5. O escritor Michael Cunningham recentemente comentou sobre a sorte de Stephen Daldry ter filmado As Horas em 2002. Para Cunningham, dada a atual configuração da indústria cinematográfica, hoje ele dificilmente sairia do papel. Você concorda? Como tradutor de Cunningham, o que acha do filme As Horas?

R: Gosto do filme, mas penso que o mais relevante é a observação do Michael Cunningham sobre as
limitações crescentes do cinema industrial norte-americano. Parece que os produtores estão cada vez menos dispostos a investir em filmes adultos, que respeitem a inteligência do espectador. Menos ainda nos projetos menos convencionais, em termos narrativos, temáticos ou estéticos.

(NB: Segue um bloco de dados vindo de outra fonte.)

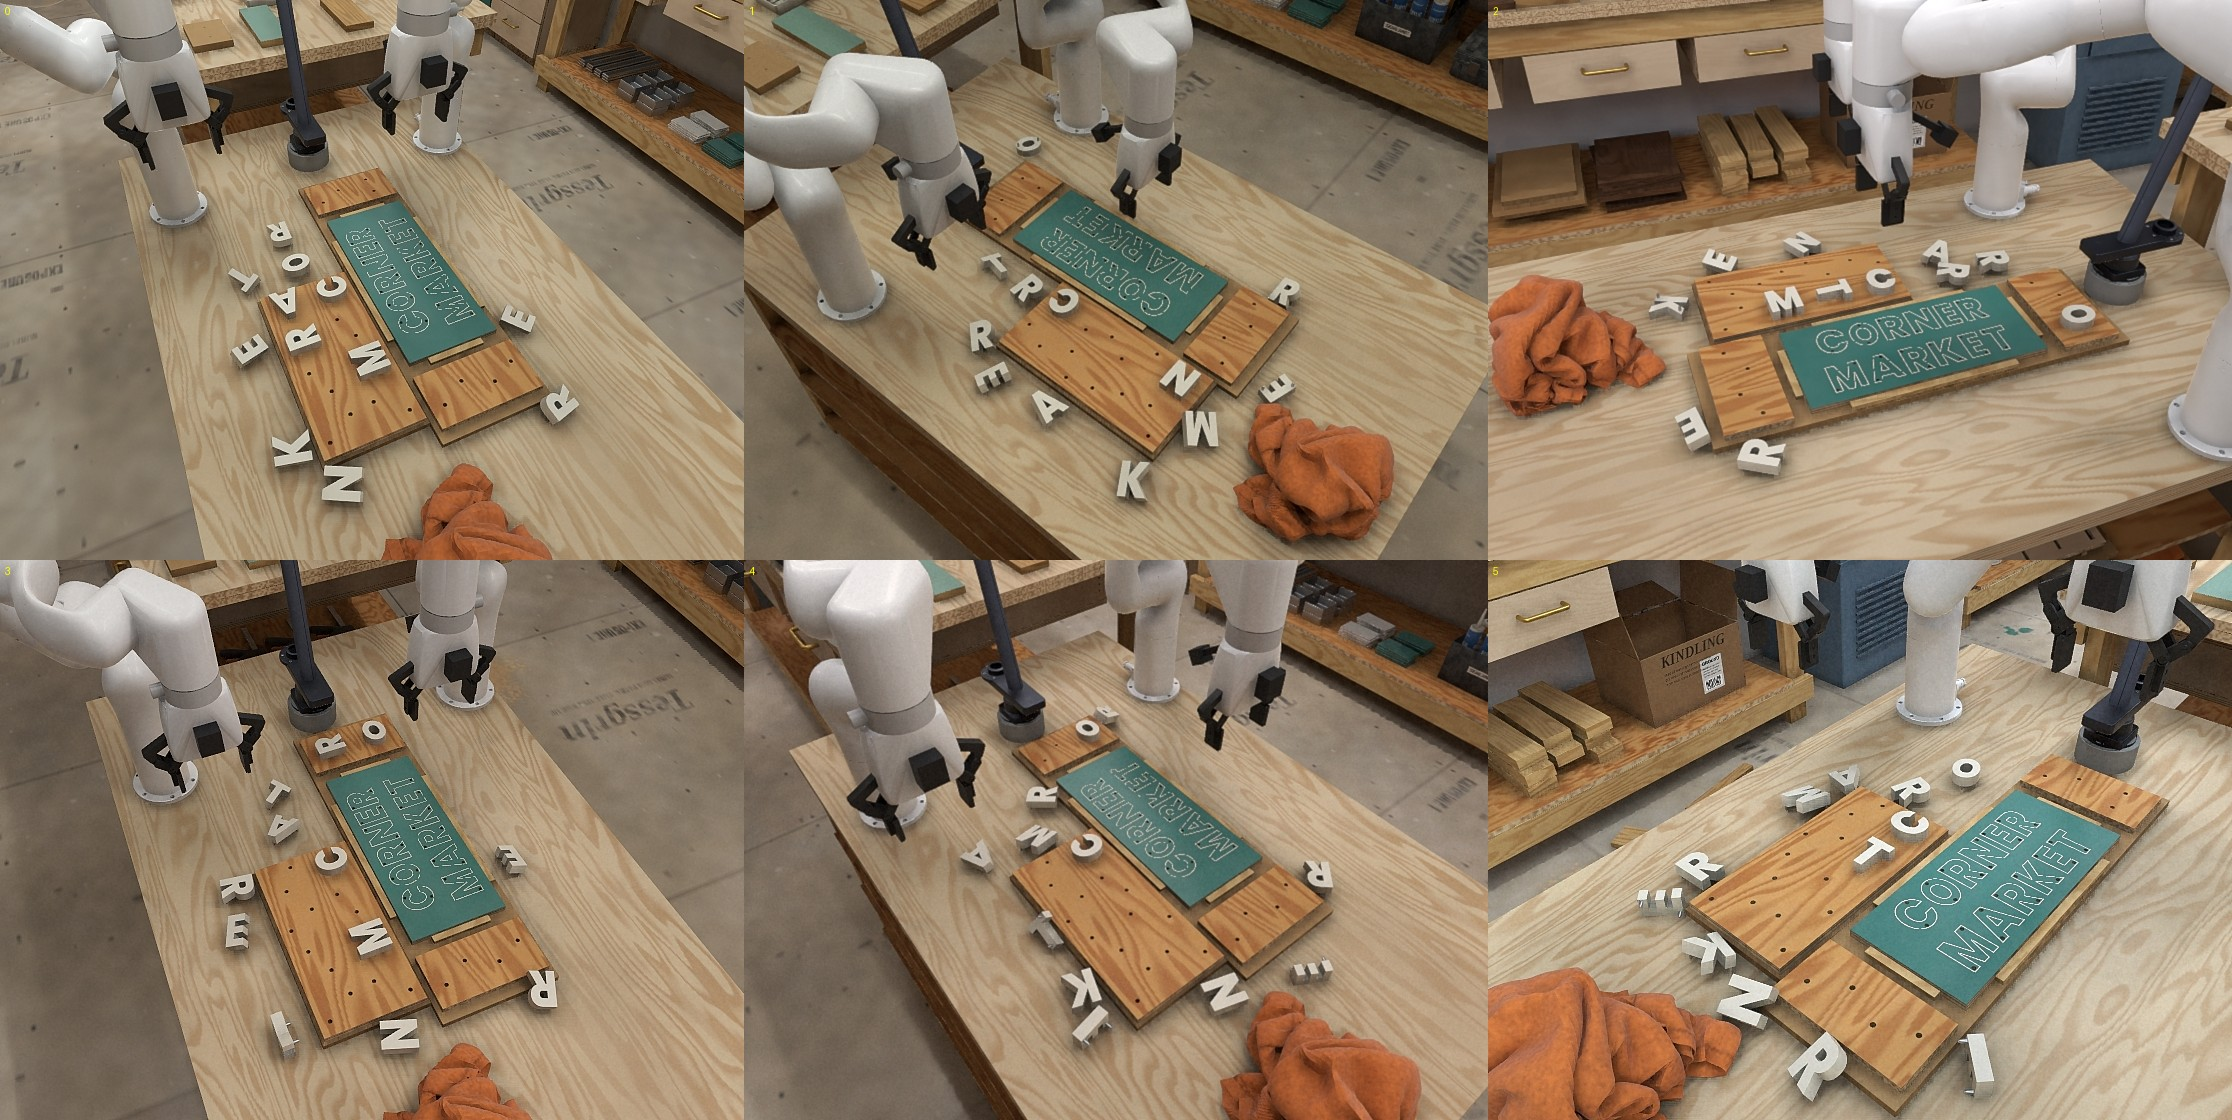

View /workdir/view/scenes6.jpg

6. Como vê o cenário atual do cinema brasileiro? Alguns destaques neste cenário? 

R: O cinema brasileiro tem sido bastante animador em termos de produção, mas muito preocupante no que se refere à exibição, ou seja, na relação com o público. Um filme excelente como O Som ao Redor mal passou dos cem mil espectadores. Outros filmes muito bons, como os realizados pelos pernambucanos (Claudio Assis, Lírio Ferreira, Hilton Lacerda) e pela turma da Filmes do Caixote, de São Paulo (Marco Dutra, Caetano Gotardo, Juliana Rojas) não chegam a dez mil espectadores. Há um  abismo  entre  a  performance  de  público  desses  filmes  mais  relevantes  (do  ponto  de  vista cinematográfico) e a dos campeões de bilheteria, em geral produções descartáveis e infantilizantes da Globo Filmes. A grande questão hoje é como fazer para que os bons filmes brasileiros encontrem seu público.


7. Com a pulverização da crítica cinematográfica, para onde vai o 'pensar o cinema'? Você recomendaria fontes para esta reflexão?
 
R: Com as exceções de praxe, o pensamento cinematográfico foi praticamente banido das grandes publicações. Para quem quer pensar o cinema, ser provocado por ideias, acompanhar uma discussão mais aprofundada, o que resta são alguns sites e revistas na internet, como a Cinética, a Interlúdio e a Cinequanon, além de alguns blogs de críticos, como o Inácio Araujo. Puxando a brasa para minha sardinha, recomendo também o blog do IMS, onde escrevo semanalmente e onde escreve com regularidade o grande crítico José Carlos Avellar.